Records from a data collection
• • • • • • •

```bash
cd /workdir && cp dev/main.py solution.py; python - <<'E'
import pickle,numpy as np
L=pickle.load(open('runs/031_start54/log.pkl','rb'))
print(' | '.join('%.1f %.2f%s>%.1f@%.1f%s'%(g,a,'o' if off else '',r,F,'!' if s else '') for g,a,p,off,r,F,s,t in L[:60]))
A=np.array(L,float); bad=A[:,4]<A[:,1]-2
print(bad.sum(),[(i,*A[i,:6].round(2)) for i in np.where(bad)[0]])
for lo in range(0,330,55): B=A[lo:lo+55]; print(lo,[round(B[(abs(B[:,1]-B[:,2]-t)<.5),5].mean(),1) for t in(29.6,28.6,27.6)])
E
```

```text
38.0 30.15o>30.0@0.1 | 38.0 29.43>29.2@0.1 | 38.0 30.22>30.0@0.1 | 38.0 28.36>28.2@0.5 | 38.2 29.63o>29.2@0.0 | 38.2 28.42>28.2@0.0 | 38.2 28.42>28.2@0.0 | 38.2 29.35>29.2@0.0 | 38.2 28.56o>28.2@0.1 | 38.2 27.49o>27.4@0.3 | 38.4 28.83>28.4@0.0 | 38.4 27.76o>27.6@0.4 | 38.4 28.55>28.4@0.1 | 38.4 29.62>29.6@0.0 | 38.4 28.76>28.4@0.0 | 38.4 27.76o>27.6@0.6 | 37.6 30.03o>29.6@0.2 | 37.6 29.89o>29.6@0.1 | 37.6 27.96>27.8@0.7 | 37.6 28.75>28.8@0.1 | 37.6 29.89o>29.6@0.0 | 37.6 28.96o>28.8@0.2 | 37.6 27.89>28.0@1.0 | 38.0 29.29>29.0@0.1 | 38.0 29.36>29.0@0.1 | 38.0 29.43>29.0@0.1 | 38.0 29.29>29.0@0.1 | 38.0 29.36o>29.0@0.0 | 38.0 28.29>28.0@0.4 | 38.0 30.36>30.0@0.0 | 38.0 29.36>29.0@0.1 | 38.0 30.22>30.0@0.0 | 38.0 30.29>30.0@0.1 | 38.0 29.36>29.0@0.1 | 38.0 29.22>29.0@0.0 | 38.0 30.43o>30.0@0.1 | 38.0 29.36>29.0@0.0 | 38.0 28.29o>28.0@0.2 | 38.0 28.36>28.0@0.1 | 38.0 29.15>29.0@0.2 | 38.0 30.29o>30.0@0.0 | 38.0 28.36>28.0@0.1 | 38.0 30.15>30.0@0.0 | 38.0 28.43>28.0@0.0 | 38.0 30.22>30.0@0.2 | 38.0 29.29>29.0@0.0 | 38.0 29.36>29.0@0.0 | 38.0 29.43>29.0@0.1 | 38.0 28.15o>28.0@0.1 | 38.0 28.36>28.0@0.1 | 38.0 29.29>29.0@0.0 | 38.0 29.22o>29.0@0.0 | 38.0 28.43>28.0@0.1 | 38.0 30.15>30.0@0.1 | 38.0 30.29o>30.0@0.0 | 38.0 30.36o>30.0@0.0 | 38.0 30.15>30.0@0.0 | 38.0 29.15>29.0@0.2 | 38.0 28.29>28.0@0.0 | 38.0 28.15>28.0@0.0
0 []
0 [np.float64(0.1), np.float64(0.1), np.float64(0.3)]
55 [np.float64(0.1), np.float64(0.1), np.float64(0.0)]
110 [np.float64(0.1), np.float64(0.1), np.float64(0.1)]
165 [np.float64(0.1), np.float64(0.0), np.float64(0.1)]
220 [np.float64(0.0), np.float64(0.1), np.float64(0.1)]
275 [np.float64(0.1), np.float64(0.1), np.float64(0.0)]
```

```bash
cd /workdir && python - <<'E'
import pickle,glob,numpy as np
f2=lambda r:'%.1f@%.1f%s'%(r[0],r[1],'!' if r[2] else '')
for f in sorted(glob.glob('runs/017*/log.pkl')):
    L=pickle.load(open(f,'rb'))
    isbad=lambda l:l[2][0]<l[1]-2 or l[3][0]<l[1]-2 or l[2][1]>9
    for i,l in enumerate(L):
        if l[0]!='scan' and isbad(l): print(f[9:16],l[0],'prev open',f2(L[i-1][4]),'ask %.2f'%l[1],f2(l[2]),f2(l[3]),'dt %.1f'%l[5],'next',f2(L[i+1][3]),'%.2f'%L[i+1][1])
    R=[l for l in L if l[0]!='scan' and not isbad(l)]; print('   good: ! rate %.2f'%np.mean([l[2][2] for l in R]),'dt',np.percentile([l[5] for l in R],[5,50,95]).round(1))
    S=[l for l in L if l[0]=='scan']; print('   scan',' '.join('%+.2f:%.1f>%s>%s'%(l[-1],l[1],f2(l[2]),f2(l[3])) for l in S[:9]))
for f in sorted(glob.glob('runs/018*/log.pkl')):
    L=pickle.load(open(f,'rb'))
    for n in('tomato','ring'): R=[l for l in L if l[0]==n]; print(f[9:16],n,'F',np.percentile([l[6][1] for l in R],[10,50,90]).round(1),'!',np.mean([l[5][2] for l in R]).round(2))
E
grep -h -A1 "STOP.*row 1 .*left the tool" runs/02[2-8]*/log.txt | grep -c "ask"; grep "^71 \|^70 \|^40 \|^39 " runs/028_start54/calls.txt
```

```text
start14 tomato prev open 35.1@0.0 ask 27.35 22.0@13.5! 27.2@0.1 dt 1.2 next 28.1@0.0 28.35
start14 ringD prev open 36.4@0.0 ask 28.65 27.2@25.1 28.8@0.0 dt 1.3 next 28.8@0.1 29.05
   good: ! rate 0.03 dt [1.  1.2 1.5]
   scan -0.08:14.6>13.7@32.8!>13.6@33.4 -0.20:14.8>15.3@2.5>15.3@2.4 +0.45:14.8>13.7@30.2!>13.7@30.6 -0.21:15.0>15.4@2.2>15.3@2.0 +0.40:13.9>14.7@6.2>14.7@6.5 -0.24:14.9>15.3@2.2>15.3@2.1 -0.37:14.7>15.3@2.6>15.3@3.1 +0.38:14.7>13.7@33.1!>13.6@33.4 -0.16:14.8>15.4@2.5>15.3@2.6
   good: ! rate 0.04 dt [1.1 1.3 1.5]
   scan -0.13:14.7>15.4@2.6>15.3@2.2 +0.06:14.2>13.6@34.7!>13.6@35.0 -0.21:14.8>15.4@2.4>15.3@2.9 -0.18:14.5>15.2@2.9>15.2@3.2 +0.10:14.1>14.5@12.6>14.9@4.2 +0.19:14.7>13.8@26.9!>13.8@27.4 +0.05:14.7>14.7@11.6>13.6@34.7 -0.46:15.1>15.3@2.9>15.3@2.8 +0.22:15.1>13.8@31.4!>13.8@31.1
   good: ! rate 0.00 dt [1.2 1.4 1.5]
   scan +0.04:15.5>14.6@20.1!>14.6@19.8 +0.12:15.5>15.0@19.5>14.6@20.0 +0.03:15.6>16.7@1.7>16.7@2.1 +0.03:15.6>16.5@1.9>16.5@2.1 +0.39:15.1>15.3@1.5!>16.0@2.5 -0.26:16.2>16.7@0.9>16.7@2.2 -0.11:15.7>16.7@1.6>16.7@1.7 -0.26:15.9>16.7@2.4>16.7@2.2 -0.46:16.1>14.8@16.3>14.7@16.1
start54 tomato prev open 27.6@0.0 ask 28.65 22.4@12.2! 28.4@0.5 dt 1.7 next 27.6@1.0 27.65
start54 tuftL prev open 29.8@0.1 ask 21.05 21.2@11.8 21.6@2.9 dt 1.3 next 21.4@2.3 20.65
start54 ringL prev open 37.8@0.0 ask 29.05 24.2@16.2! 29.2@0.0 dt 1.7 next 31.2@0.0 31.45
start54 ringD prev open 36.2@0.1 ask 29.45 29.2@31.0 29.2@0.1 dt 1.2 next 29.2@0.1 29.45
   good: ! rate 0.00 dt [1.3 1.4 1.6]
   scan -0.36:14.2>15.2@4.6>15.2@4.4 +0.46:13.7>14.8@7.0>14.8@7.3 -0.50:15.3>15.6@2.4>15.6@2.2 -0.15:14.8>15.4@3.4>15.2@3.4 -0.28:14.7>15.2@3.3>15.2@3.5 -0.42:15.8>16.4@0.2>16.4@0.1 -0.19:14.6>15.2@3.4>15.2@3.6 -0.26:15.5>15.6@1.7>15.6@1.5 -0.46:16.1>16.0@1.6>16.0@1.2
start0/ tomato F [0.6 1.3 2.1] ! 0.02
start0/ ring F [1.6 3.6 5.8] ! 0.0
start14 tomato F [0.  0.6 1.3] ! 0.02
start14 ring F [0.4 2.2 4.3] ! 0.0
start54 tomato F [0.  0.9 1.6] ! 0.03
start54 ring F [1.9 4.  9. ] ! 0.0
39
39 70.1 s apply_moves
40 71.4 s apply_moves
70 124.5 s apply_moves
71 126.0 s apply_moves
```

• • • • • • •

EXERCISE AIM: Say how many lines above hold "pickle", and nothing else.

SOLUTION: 5